Primaten? Ja, aber die Primaten, die hatten wir doch schon?

Richtig!
Bei den Primaten wird “gewürfelt” und zwar richtig, meist ohne gezinkte Würfel.

Dadurch erhofft sich sowohl Männchen als auch Weibchen durch wechselnde Sexualpartner einen günstigen Wurf zu erzielen (etymologische Zusammenhänge zwischen “Wurf” und “Geburt” drängen sich mir auf!).

Wer will auch schon sein Leben lang mit EINEM Partner zusammenleben, ständig mit ihm einen Dreier- oder Viererpasch würfeln, wenn er mit einem anderen auch eine “Große Straße” erwürfeln kann?
Monogamisten mögen jetzt Sturm laufen, aber so lautet nun mal das Regelwerk, das genetisch in uns verankert ist.

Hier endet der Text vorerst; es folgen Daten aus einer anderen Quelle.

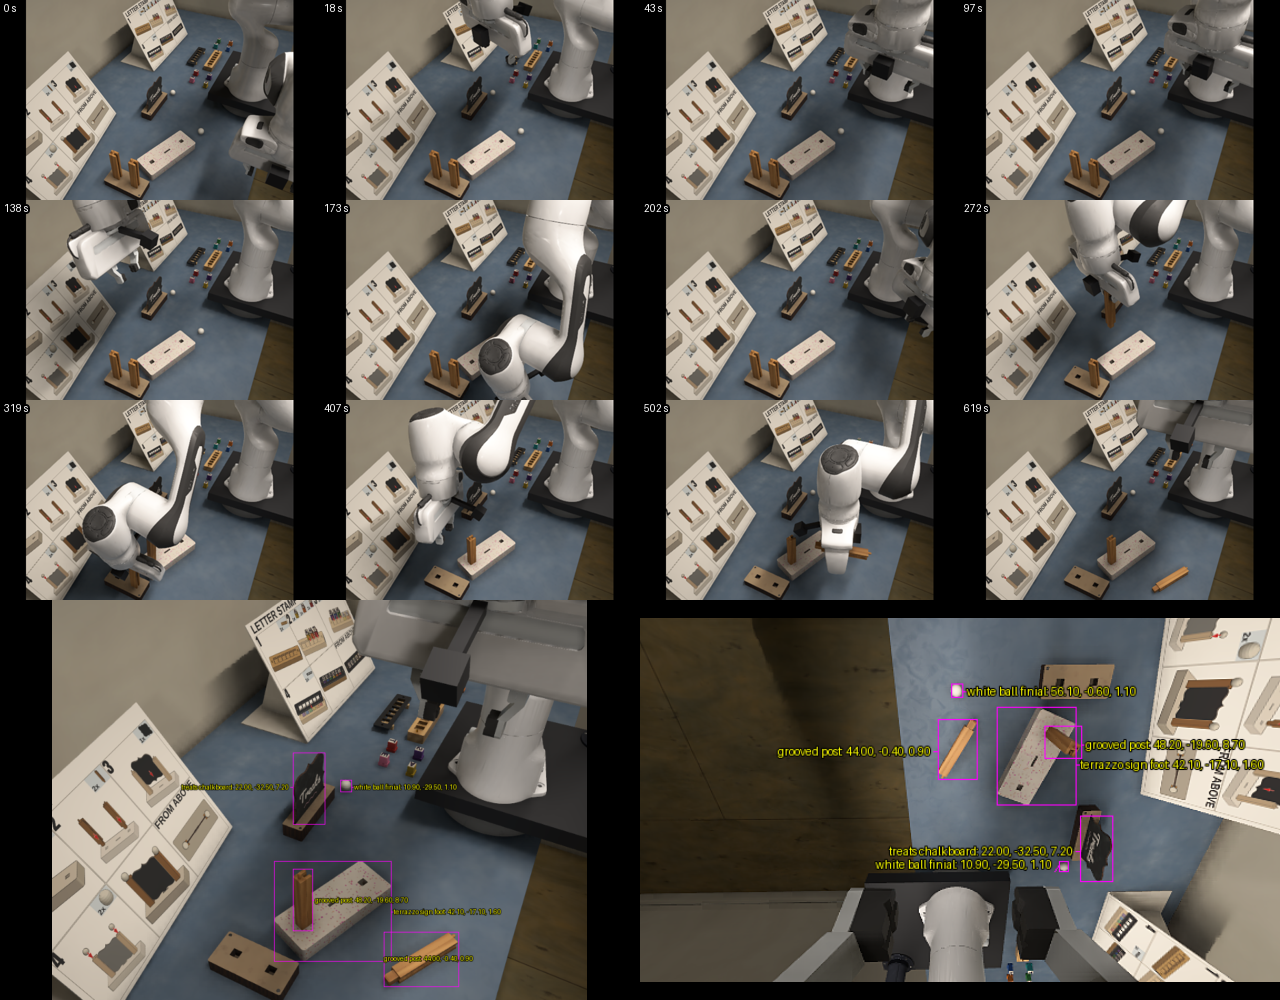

Wem’s wiederstrebt, braucht sich ja nicht an den großen Spieltisch zu setzen.
So wie ich.

Ich bin nämlich streng monogam mit Hang zur geistigen Verklärung erotischer Liebe und spiele lieber mit Mozart, Schiller und Hesse auf dem Parterre Karten.
Und wir haben schon seit Jahren, auch ohne großen Spieleinsatz, einen Heidenspaß.